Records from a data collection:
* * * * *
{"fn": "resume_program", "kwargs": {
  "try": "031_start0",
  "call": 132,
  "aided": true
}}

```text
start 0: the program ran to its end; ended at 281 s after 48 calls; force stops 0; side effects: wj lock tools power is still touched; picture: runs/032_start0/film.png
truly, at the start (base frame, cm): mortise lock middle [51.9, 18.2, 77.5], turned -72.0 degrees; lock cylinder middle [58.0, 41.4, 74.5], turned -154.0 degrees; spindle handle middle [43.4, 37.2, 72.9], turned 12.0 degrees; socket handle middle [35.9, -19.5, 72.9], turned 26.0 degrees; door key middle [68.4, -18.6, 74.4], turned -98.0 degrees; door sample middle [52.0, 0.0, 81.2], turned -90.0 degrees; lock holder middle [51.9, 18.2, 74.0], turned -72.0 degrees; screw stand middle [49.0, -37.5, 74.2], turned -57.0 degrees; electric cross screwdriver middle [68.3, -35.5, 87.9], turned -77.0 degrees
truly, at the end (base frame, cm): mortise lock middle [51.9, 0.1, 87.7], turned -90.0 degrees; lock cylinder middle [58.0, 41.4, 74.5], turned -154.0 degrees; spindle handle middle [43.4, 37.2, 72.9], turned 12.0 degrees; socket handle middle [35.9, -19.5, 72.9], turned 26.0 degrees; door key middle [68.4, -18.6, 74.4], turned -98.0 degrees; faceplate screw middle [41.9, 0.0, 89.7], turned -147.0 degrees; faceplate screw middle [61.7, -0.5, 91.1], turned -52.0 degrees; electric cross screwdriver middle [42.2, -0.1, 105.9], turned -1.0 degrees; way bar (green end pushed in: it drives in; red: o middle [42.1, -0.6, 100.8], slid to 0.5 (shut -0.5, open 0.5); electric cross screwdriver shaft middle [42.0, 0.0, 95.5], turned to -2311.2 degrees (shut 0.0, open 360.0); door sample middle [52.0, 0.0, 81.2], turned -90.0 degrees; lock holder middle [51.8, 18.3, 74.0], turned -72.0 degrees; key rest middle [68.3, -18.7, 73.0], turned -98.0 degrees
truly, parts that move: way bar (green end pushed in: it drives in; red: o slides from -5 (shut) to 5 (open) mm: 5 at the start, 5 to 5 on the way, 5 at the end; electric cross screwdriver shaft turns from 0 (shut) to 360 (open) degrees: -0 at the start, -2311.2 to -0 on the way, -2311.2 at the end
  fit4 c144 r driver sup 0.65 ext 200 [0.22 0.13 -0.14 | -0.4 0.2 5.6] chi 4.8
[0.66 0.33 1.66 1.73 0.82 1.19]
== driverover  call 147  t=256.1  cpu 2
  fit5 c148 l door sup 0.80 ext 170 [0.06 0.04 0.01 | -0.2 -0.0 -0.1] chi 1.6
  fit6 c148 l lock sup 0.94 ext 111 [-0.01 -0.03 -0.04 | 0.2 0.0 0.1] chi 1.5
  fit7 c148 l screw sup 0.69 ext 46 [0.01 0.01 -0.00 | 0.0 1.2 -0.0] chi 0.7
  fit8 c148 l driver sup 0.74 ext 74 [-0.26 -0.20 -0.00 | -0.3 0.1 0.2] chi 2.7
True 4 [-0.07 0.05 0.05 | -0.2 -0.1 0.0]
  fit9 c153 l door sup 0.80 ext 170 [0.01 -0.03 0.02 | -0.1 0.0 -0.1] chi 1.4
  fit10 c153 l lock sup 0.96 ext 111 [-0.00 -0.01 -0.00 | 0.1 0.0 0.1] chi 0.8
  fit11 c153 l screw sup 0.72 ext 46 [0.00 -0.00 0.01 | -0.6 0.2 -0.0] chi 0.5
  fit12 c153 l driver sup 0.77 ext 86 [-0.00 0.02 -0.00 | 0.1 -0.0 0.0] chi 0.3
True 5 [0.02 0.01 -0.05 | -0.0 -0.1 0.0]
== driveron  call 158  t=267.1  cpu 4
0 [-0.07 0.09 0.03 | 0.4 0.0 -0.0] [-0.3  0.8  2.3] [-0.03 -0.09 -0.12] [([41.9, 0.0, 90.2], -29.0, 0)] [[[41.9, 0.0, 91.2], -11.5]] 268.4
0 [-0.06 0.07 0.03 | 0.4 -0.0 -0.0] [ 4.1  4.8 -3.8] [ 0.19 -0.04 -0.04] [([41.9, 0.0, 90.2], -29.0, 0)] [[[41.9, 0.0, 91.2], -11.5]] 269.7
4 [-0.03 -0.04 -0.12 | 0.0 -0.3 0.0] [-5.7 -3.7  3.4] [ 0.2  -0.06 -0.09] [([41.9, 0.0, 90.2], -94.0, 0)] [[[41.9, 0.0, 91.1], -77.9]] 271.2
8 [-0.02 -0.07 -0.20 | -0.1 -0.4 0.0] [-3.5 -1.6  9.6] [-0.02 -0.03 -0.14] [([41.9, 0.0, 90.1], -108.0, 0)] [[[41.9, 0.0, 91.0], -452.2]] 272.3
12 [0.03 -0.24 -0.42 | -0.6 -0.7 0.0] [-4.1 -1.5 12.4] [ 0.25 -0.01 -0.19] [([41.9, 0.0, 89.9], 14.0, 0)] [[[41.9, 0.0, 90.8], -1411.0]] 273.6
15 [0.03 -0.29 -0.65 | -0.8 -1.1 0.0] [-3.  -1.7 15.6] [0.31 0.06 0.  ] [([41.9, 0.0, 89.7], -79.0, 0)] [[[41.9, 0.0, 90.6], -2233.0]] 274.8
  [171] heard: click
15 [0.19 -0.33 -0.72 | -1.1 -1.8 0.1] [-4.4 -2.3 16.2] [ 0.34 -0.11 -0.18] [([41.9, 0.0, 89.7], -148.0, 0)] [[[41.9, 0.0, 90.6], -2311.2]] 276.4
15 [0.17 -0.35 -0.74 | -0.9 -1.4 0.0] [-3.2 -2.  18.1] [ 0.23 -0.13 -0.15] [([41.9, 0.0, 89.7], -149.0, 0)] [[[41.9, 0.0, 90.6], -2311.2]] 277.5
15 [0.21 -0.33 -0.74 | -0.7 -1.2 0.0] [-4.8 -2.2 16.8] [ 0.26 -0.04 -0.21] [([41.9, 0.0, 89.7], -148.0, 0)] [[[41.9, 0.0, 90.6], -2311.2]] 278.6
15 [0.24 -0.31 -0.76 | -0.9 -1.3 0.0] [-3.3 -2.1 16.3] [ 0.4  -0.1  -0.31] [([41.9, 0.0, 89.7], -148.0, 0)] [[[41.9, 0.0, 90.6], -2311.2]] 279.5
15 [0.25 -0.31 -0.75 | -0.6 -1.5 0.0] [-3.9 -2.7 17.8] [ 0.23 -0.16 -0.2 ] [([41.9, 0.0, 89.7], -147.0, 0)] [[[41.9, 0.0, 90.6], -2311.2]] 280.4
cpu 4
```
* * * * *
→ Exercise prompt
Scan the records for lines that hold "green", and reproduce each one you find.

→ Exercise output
truly, at the end (base frame, cm): mortise lock middle [51.9, 0.1, 87.7], turned -90.0 degrees; lock cylinder middle [58.0, 41.4, 74.5], turned -154.0 degrees; spindle handle middle [43.4, 37.2, 72.9], turned 12.0 degrees; socket handle middle [35.9, -19.5, 72.9], turned 26.0 degrees; door key middle [68.4, -18.6, 74.4], turned -98.0 degrees; faceplate screw middle [41.9, 0.0, 89.7], turned -147.0 degrees; faceplate screw middle [61.7, -0.5, 91.1], turned -52.0 degrees; electric cross screwdriver middle [42.2, -0.1, 105.9], turned -1.0 degrees; way bar (green end pushed in: it drives in; red: o middle [42.1, -0.6, 100.8], slid to 0.5 (shut -0.5, open 0.5); electric cross screwdriver shaft middle [42.0, 0.0, 95.5], turned to -2311.2 degrees (shut 0.0, open 360.0); door sample middle [52.0, 0.0, 81.2], turned -90.0 degrees; lock holder middle [51.8, 18.3, 74.0], turned -72.0 degrees; key rest middle [68.3, -18.7, 73.0], turned -98.0 degrees
truly, parts that move: way bar (green end pushed in: it drives in; red: o slides from -5 (shut) to 5 (open) mm: 5 at the start, 5 to 5 on the way, 5 at the end; electric cross screwdriver shaft turns from 0 (shut) to 360 (open) degrees: -0 at the start, -2311.2 to -0 on the way, -2311.2 at the end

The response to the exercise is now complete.